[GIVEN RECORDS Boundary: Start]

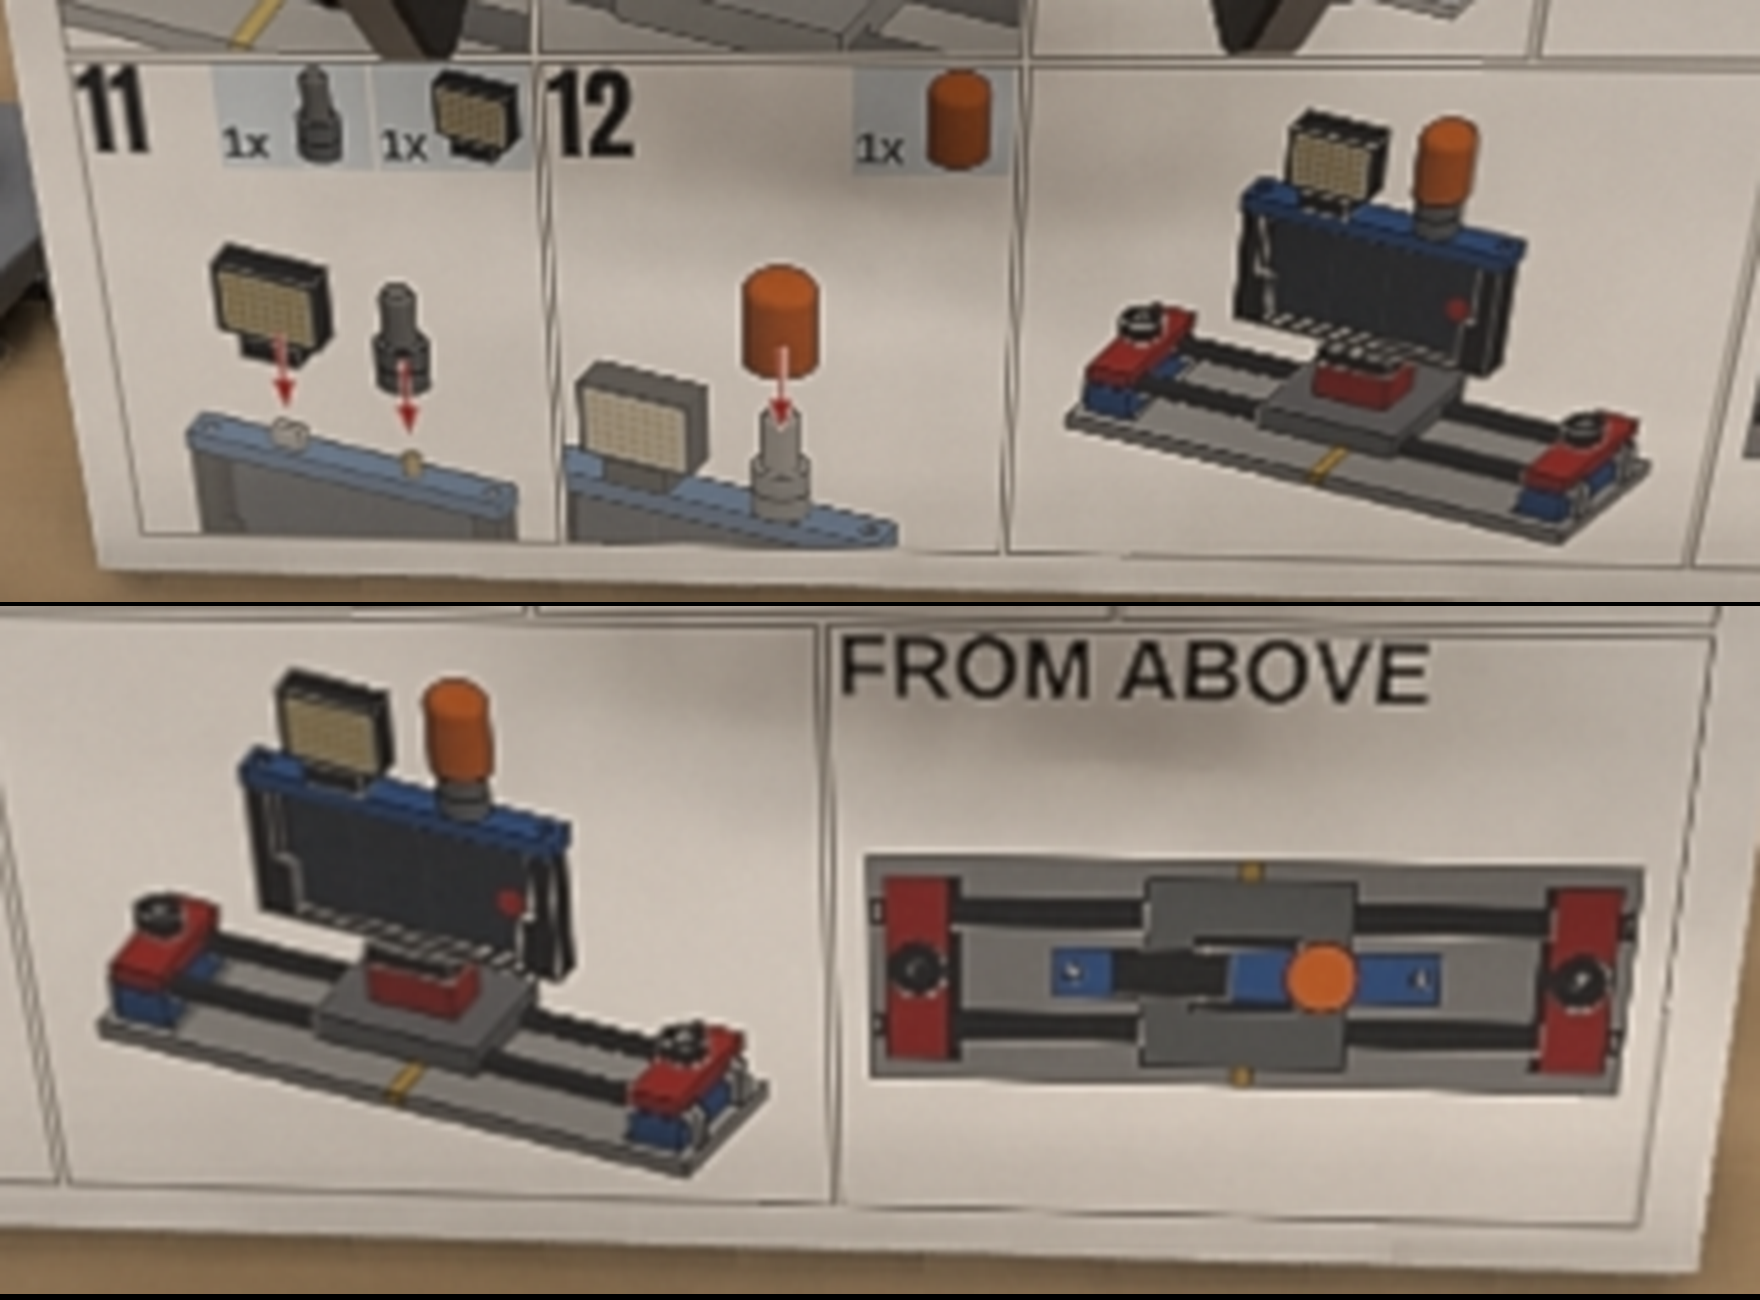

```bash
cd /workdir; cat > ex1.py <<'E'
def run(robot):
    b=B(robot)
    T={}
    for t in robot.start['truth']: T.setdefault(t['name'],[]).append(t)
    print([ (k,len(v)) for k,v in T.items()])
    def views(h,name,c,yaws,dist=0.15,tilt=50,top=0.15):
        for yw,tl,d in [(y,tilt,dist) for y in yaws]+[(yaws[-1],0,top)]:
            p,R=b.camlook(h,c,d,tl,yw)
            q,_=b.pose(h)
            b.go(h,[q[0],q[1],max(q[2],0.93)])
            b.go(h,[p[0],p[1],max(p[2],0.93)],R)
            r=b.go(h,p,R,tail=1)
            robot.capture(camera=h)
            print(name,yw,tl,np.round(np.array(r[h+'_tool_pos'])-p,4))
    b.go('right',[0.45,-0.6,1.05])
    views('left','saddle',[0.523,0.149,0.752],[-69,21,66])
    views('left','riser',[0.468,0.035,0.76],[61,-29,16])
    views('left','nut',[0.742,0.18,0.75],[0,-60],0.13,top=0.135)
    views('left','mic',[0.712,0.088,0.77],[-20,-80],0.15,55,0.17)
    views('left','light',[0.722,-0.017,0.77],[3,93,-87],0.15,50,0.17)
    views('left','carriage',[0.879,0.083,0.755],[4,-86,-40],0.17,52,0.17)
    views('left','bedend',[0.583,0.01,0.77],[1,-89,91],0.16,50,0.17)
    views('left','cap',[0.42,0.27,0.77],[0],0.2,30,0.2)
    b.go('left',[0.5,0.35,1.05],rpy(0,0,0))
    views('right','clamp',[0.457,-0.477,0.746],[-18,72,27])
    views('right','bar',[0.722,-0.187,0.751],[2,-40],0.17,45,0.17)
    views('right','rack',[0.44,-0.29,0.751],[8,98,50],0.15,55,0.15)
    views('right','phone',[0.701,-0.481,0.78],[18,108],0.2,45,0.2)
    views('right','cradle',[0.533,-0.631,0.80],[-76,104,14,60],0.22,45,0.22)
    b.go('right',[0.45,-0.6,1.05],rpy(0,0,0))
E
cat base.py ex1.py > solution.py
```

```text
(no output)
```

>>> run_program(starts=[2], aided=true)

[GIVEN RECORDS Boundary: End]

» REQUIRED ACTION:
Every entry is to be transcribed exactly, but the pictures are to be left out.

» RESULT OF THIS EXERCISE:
```bash
cd /workdir; cat > ex1.py <<'E'
def run(robot):
    b=B(robot)
    T={}
    for t in robot.start['truth']: T.setdefault(t['name'],[]).append(t)
    print([ (k,len(v)) for k,v in T.items()])
    def views(h,name,c,yaws,dist=0.15,tilt=50,top=0.15):
        for yw,tl,d in [(y,tilt,dist) for y in yaws]+[(yaws[-1],0,top)]:
            p,R=b.camlook(h,c,d,tl,yw)
            q,_=b.pose(h)
            b.go(h,[q[0],q[1],max(q[2],0.93)])
            b.go(h,[p[0],p[1],max(p[2],0.93)],R)
            r=b.go(h,p,R,tail=1)
            robot.capture(camera=h)
            print(name,yw,tl,np.round(np.array(r[h+'_tool_pos'])-p,4))
    b.go('right',[0.45,-0.6,1.05])
    views('left','saddle',[0.523,0.149,0.752],[-69,21,66])
    views('left','riser',[0.468,0.035,0.76],[61,-29,16])
    views('left','nut',[0.742,0.18,0.75],[0,-60],0.13,top=0.135)
    views('left','mic',[0.712,0.088,0.77],[-20,-80],0.15,55,0.17)
    views('left','light',[0.722,-0.017,0.77],[3,93,-87],0.15,50,0.17)
    views('left','carriage',[0.879,0.083,0.755],[4,-86,-40],0.17,52,0.17)
    views('left','bedend',[0.583,0.01,0.77],[1,-89,91],0.16,50,0.17)
    views('left','cap',[0.42,0.27,0.77],[0],0.2,30,0.2)
    b.go('left',[0.5,0.35,1.05],rpy(0,0,0))
    views('right','clamp',[0.457,-0.477,0.746],[-18,72,27])
    views('right','bar',[0.722,-0.187,0.751],[2,-40],0.17,45,0.17)
    views('right','rack',[0.44,-0.29,0.751],[8,98,50],0.15,55,0.15)
    views('right','phone',[0.701,-0.481,0.78],[18,108],0.2,45,0.2)
    views('right','cradle',[0.533,-0.631,0.80],[-76,104,14,60],0.22,45,0.22)
    b.go('right',[0.45,-0.6,1.05],rpy(0,0,0))
E
cat base.py ex1.py > solution.py
```

```text
(no output)
```

>>> run_program(starts=[2], aided=true)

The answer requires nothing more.